Yesterday, for an instant, I held the aroma of a fresh cup of coffee in my nose and noticed that my body was completely relaxed. I could not remember the last time I had started sipping coffee with so little anxiety. Most days, as I anticipate the caffine's effects, I already have a restless electricity buzzing through my limbs, drying out the moisture in my meat. I was surprised to admit to myself that this affliction (if I can call it that) hasn't felt too bad.

Today I worked at Heller Gallery on 14th street with Kenny and his dog Shadow. The gallery shows and brokers glass work from all over. I held pieces in my hand that cost more money than I have ever made in a single year.

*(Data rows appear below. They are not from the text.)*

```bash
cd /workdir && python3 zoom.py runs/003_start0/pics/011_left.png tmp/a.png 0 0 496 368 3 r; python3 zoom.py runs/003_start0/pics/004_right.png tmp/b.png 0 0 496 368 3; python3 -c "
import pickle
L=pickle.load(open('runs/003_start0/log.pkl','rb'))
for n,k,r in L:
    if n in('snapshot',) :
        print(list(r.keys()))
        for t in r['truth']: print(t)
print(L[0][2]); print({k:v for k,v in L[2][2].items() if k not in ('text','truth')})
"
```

A few pieces in the current exhibition were sheets of glass that had varying grades of color running horizontally across them. (Okay, I'm too tired to fully explain them and I don't remember the artist.)

I write about these pieces because the textures of the glass and the deep color grades would make them literally vibrate in the eye. Staring into one of them, I felt as if I was looking at the physical form of a song or a voice. It was a sine wave making a personal appearance, a cameo of the electricity from deep inside peering at me under a muted surface of cloudy, gorgeous ice. It looked just like I thought a soundwave would look like if ever I met one. It also recalled for me Dylan singing "The ghost of electricity howls in the bones of her face" in "Visions of Johanna" a song that, even two years into living here, is the greatest song I have ever heard about New York City.

I wanted to purchase one of the glassworks for 9,000 dollars. But I'll have to work a few more days at the GAllery to make that kind of money.

As I swept up the sidewalk one of the managers of the gallery came out to give me a dust pan.

"This is what your parents sent you to school for," he said to me in a pleasant voice. I didn't feel the need to tell him that after the Fall of 1989 when I spent 7 of the 11 thousand dollars I had for college on an 84 Ford BRonco that never ran right, I paid for school myself. (Who cares, really.) And I certainly didn't have time to explain to him how a job like sweeping or packing and unpacking crates of artwork can, aside from paying rent, be a welcome change from doing work where you are rarely sure that the work is DONE. At least here I could see and know what I'd done and not worry about anyone seeing it much differently.